E de facto, o que os Estados Unidos da América têm de único o facto de serem o fruto novo advindo do falhanço dos nacionalismos europeus. Os Estados Unidos são o país pós-moderno por excelência, onde não há uma identidade nativa natural propriamente dita mas sim uma mescla de culturas, não há uma identidade natural, mas sim, e sempre, uma identidade a ser construída socialmente por diferenciação individual. Os mais deslocados deste mundo, os emigrantes, os que são filhos de estangeiros em terra estrangeira, são, portanto, os que vivem mais agudamente a ambivalência universal do ser humano.

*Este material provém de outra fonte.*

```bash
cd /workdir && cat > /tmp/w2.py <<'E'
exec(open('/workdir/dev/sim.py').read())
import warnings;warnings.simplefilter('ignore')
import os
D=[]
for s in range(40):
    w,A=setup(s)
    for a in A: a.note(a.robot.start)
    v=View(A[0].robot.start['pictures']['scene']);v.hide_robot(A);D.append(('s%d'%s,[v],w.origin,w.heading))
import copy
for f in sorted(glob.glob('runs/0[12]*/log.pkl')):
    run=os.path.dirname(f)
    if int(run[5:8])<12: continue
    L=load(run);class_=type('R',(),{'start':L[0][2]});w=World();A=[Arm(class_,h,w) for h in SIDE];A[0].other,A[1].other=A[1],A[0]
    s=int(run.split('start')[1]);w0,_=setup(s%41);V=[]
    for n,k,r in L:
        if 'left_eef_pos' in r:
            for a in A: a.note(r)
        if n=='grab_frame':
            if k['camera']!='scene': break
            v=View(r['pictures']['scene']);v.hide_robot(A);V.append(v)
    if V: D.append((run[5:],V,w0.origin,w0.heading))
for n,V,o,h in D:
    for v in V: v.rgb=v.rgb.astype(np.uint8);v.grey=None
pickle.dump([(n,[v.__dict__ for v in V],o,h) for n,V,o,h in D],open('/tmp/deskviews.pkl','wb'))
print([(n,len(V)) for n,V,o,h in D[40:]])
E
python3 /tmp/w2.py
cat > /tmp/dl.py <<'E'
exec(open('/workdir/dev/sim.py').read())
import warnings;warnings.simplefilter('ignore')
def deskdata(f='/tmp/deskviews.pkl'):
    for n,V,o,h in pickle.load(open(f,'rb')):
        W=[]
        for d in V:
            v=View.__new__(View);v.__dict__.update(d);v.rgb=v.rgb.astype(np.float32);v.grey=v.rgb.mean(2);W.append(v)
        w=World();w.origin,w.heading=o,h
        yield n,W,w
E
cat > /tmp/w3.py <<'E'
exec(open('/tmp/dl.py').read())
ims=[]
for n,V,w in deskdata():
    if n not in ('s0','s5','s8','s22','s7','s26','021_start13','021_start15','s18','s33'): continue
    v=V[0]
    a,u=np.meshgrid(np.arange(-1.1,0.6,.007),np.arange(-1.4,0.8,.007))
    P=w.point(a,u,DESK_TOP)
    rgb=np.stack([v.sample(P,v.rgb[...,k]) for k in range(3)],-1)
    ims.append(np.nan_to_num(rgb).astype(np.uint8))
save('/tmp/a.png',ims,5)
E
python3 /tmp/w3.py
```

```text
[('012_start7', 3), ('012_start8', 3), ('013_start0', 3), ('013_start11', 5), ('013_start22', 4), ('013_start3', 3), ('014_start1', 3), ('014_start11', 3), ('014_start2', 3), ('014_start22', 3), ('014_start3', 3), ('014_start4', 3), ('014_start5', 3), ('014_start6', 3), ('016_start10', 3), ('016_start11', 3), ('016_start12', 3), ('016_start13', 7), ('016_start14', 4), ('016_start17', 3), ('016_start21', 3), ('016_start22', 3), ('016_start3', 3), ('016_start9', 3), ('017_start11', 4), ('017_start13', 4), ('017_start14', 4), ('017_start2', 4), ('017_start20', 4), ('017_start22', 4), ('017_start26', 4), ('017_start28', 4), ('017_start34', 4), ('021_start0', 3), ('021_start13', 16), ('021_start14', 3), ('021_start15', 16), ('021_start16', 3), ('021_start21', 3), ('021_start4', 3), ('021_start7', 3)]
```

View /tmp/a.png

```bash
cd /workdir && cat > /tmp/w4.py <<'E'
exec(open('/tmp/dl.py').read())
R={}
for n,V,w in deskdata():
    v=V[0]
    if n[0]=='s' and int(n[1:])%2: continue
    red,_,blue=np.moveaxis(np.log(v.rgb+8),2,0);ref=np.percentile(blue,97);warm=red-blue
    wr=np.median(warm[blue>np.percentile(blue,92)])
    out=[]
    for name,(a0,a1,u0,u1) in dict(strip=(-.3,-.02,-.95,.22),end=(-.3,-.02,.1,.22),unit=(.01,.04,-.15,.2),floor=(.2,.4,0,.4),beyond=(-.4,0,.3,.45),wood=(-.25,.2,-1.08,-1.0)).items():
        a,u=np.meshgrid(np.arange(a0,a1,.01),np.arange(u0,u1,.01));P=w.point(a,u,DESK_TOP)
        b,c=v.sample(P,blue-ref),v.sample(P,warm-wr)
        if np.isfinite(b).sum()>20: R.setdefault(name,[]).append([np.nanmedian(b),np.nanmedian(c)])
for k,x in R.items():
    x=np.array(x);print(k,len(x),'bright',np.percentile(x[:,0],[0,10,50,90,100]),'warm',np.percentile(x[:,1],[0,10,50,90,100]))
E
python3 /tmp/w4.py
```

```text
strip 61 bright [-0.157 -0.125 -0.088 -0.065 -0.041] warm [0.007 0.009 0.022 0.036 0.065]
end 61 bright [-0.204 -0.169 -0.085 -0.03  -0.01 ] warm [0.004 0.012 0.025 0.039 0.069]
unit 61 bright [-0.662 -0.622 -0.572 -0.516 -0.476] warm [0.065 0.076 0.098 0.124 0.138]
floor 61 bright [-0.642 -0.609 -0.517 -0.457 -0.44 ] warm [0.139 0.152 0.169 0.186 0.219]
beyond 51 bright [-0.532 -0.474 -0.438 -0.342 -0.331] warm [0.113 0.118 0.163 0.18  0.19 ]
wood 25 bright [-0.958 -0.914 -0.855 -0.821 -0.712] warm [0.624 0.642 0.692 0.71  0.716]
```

Reparem num pequeno bocado (exemplificativo) do discurso da vitória de Barack Obama:
"(Esta noite) Foi a resposta dada por jovens e velhos, ricos e pobres, Democratas e Republicanos, negros, brancos, latinos, asiáticos, homossexuais, heterossexuais, deficientes, americanos que enviaram a mensagem ao mundo de que não somos somente um conjunto de indivíduos ou um conjunto de estados vermelhos ou azuis. Nós somos, e sempre seremos, os Estados Unidos da América."

Deleuze dizia que os europeus têm um sentido inato da totalidade orgânica, ou da composição, mas eles precisam adquirir o sentido do fragmento, e apenas o podem fazer através de uma reflexão trágica ou de uma experiência do desastre. Os americanos, pelo contrário, têm um sentido natural do fragmento, e que aquilo que precisam de conquistar é o sentimento da totalidade, da bela composição. (...) Neste ponto de vista, o mim dos anglo-saxónicos, sempre rebentado, fragmentário, relativo, opõe-se ao Eu substancial, total e solipsista dos europeus.

Deleuze diz-nos isto num ensaio sobre Walt Whitman. Este poeta foi o primeiro americano talvez, a sonhar o sonho que Obama tenta agora concretizar, dos Estados Unidos como uma totalidade de fragmentos. Deleuze diz que Whitman introduz previamente a ideia de Todo, invocando um cosmos que nos convida à fusão; numa meditação particularmente convulsiva, diz-se hegeliano, afirma que apenas a América "realiza" Hegel, e institui os direitos primeiros de uma totalidade orgânica.

Termino com um poema de Whitman,
poeta das ervas, das pradarias, das uniões indomáveis da natureza, antítese da metáfora do estado nacionalista jardineiro de Bauman, e símbolo de uma universalidade e companheirismo selvagem e fraterno:

























Separando a Erva dos Prados


Separando a erva dos prados, aspirando o seu raro aroma,
Dela reclamo a espiritualidade,
Exijo o mais íntimo e abundante companheirismo entre os homens,
Peço que ergam as suas folhas as palavras, actos, seres,
Esses de límpidos ares, rudes, solares, frescos, férteis,
Esses que traçam o seu próprio caminho, erectos e livres
avançando, conduzinho e não conduzidos,
Esses de indomável audácia, de doce e veemente carne sem mácula,
Esses que olham de frente, imperturbáveis, o rosto dos presidentes
e governadores como se dissessem Quem és tu?
Esses de natural paixão, simples, nunca constrangidos, insubmissos,
Esses da América interior

Um comentário:

Unknown disse...

obrigado pela lição. aprendemos todos os dias, e hoje foi um desses dias.